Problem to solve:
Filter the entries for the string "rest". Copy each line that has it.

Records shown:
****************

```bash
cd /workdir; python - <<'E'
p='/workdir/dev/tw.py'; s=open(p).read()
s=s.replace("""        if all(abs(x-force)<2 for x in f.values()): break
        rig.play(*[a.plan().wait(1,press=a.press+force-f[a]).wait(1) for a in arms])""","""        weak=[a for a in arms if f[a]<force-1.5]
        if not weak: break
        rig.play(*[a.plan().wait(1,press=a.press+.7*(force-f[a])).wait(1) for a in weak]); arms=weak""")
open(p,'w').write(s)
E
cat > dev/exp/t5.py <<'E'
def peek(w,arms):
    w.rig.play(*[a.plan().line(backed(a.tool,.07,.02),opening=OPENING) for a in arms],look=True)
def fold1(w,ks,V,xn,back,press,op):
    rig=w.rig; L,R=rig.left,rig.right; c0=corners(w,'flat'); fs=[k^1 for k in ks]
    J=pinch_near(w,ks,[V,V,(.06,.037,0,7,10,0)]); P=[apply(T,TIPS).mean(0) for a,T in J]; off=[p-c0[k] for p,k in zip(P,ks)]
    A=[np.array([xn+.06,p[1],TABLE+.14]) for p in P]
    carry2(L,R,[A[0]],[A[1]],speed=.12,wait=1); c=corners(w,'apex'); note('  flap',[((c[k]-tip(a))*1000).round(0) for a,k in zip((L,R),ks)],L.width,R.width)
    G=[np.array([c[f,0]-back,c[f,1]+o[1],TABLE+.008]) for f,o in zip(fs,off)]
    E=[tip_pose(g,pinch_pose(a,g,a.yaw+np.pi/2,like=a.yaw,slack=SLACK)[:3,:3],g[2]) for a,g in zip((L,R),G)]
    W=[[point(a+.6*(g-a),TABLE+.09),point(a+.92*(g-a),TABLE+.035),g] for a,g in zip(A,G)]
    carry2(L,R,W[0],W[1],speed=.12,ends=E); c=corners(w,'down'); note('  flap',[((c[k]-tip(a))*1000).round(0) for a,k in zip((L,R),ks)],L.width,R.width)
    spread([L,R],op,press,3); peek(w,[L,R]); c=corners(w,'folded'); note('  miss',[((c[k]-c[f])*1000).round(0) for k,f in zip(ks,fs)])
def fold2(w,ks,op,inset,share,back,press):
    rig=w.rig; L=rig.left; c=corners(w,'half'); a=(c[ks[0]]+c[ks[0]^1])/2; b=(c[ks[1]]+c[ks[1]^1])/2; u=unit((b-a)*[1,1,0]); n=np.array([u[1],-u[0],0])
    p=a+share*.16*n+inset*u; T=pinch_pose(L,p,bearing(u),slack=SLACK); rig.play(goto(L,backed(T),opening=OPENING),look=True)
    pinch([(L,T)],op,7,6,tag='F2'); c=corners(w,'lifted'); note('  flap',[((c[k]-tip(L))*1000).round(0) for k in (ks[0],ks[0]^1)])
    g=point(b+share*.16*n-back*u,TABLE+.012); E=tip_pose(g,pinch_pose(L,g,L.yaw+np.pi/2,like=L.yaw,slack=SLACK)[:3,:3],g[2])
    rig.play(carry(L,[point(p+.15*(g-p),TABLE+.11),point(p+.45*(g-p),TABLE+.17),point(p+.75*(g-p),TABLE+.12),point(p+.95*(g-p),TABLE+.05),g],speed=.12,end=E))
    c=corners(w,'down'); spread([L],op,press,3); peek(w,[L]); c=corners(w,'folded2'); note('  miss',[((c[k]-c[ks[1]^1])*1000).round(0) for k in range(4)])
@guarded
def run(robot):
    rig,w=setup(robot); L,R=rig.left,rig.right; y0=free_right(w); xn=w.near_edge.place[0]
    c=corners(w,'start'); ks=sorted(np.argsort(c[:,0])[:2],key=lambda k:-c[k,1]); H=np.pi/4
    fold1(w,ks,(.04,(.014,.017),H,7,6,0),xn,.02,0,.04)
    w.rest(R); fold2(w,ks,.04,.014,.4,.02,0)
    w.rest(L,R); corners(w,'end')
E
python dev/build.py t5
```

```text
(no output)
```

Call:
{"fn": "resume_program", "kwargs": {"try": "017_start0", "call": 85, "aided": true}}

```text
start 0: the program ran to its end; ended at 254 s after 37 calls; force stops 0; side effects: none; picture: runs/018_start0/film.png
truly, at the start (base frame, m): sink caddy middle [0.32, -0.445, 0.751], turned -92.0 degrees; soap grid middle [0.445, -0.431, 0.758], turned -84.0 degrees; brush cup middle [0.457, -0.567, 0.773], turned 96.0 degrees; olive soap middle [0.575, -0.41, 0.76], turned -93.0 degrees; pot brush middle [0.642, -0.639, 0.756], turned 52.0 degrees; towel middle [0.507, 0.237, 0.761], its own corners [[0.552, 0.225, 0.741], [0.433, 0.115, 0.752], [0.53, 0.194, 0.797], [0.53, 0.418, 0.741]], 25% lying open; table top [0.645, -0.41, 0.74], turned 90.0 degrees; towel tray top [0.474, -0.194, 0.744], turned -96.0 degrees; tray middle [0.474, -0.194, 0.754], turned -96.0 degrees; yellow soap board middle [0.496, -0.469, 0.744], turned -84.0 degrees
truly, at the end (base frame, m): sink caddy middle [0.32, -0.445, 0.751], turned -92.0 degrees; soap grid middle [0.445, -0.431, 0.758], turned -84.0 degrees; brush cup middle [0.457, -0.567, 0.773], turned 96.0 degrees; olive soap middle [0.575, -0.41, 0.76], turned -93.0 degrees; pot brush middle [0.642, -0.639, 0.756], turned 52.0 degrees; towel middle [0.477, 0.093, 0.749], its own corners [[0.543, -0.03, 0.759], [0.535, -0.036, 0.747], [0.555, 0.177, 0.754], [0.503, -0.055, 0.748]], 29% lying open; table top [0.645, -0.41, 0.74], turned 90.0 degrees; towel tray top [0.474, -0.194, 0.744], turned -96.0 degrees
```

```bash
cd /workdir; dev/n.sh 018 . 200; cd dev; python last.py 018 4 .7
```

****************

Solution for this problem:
    w.rest(R); fold2(w,ks,.04,.014,.4,.02,0)
    w.rest(L,R); corners(w,'end')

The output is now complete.